6 — Retry and fallback

Classify errors: transient (429, 502, 503, timeout) → retry with full jitter, max 3 attempts; permanent (400, 401, invalid model) → fail fast, no retry. Fallback chain per alias: primary OpenAI → secondary Azure OpenAI (same model family) → Bedrock Claude. Log every fallback—silent failover hides primary degradation.

7 — Observability

Emit OpenTelemetry spans: gateway.auth, gateway.cache, gateway.provider. Propagate trace_id to hello-ship logs per Track 5 observability. Dashboard SLIs: p95 latency, error rate, cache hit rate, $/1K requests, 429 rate per tenant.

💰 Cost

Semantic cache hit rates of 15–35% on FAQ-heavy support bots routinely cut inference spend 20%+. Log cache_hit and saved_usd per request so FinOps can attribute savings.

⚖️ Trade-off

Semantic cache improves cost and latency but can return stale policy answers after KB updates. Tie cache TTL to content version (kb_revision in cache key) or invalidate on ingest webhook.

🔬 Under the Hood

LiteLLM Proxy implements many responsibilities via config.yaml hooks—budget manager, router, cooldowns. Custom middleware still needed for tenant-specific ACLs and your cost ledger schema.

💡 Pro Tip

Return X-Gateway-Model-Resolved and X-Usage-Total-Tokens response headers so hello-ship can log them without parsing JSON bodies.

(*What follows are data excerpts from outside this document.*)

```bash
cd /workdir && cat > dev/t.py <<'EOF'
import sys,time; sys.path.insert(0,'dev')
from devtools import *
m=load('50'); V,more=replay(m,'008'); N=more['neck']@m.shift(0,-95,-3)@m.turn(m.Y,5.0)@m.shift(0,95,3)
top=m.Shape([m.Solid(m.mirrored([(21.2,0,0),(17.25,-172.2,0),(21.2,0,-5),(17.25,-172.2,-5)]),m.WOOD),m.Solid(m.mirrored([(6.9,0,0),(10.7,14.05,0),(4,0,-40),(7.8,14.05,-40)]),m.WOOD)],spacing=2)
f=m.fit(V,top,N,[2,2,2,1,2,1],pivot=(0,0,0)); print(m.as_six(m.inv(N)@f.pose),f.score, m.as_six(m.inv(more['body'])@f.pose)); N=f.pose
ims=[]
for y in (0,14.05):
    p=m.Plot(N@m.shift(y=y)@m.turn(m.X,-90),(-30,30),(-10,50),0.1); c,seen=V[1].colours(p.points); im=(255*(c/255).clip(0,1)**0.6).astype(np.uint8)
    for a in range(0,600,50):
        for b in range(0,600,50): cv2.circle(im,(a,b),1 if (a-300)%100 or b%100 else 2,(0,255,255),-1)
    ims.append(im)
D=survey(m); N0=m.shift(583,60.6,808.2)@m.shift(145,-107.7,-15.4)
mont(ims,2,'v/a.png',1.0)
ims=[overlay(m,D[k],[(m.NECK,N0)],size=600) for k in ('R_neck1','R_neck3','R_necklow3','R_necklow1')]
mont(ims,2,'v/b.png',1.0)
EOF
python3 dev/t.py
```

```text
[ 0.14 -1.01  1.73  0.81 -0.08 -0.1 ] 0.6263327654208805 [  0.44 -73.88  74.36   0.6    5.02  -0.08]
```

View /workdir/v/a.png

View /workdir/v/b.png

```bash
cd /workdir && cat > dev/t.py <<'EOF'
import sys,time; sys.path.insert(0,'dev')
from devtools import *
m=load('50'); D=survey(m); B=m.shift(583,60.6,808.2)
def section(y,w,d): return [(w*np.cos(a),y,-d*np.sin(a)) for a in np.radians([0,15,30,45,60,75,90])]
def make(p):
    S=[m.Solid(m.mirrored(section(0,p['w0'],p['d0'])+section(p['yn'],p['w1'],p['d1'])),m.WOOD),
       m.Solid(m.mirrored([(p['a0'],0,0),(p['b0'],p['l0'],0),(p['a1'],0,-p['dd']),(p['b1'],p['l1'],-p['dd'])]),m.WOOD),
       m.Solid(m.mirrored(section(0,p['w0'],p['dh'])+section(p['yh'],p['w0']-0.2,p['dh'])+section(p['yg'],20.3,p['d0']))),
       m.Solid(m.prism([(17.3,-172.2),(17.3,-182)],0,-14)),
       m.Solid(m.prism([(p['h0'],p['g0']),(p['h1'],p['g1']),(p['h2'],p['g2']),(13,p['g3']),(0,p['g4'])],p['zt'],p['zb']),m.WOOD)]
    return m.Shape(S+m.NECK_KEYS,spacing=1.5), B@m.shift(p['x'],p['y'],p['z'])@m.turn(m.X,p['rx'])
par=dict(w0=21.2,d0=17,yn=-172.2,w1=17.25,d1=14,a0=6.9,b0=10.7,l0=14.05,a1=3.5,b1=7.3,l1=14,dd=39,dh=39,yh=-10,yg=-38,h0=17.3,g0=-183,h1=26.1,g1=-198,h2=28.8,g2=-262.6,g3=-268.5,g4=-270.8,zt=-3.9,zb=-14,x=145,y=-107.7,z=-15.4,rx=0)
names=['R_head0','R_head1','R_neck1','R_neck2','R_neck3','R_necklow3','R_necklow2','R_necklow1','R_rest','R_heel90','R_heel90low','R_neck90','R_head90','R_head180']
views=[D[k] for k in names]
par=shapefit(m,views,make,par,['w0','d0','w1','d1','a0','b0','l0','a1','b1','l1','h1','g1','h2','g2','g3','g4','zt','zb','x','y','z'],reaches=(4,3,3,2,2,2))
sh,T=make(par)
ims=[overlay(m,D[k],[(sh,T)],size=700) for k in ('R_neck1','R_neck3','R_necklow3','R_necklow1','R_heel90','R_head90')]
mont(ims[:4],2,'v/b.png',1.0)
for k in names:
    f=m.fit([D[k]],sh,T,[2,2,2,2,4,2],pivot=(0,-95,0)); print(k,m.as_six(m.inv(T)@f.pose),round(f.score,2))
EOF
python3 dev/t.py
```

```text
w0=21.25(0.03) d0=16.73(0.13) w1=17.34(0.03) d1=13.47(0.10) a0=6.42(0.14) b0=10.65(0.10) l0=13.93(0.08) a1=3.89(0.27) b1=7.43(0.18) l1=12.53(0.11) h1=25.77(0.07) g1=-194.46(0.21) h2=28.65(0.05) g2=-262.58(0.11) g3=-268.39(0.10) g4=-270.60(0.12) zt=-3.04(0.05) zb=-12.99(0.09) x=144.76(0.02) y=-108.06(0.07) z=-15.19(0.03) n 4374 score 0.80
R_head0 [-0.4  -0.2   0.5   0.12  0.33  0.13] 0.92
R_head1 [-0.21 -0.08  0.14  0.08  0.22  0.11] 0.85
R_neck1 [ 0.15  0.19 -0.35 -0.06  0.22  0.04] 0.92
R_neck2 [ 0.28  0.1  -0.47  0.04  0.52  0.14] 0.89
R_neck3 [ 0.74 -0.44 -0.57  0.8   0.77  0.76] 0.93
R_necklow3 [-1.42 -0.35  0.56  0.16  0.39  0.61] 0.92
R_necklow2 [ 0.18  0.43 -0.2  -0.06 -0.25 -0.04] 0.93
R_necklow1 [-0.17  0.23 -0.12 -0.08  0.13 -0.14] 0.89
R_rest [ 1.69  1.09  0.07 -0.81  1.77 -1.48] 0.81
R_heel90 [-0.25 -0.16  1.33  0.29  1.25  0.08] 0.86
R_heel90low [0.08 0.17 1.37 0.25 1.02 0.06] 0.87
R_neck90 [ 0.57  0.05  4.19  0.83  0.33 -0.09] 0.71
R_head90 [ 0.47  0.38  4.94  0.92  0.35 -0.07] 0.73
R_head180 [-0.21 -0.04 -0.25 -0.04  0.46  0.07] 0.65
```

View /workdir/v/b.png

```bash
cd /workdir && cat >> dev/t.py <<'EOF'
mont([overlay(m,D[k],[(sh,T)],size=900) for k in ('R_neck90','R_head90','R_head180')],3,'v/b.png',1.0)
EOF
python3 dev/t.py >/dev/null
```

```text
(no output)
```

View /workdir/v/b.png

Open-source gateways: compare and configure

You rarely need to build a gateway from scratch on day one. These four options cover most teams—from batteries-included proxy to fully DIY.

Gateway comparison

Gateway Hosting Strengths Gaps Best for
LiteLLM Proxy Self-hosted (Docker/K8s) 100+ providers, OpenAI-compatible API, budgets, routing, admin UI Ops burden; semantic cache needs Redis add-on Platform teams wanting OSS control
Portkey Managed + self-host option Gateway + observability, guardrails, prompt management Vendor lock-in on managed tier pricing Teams wanting gateway + traces in one SKU
OpenRouter Managed SaaS One API key, many models, automatic failover Data leaves your VPC; limited custom tenant logic Startups / fast prototypes
Traefik DIY Self-hosted Full control, mesh with existing ingress You build routing, cache, ledger, SDK adapters Mature platform eng with gateway charter

LiteLLM Proxy — hello-ship config

LiteLLM exposes an OpenAI-compatible /v1/chat/completions. Point hello-ship’s LLM_BASE_URL at the proxy. Model list, budgets, and fallbacks live in litellm_config.yaml.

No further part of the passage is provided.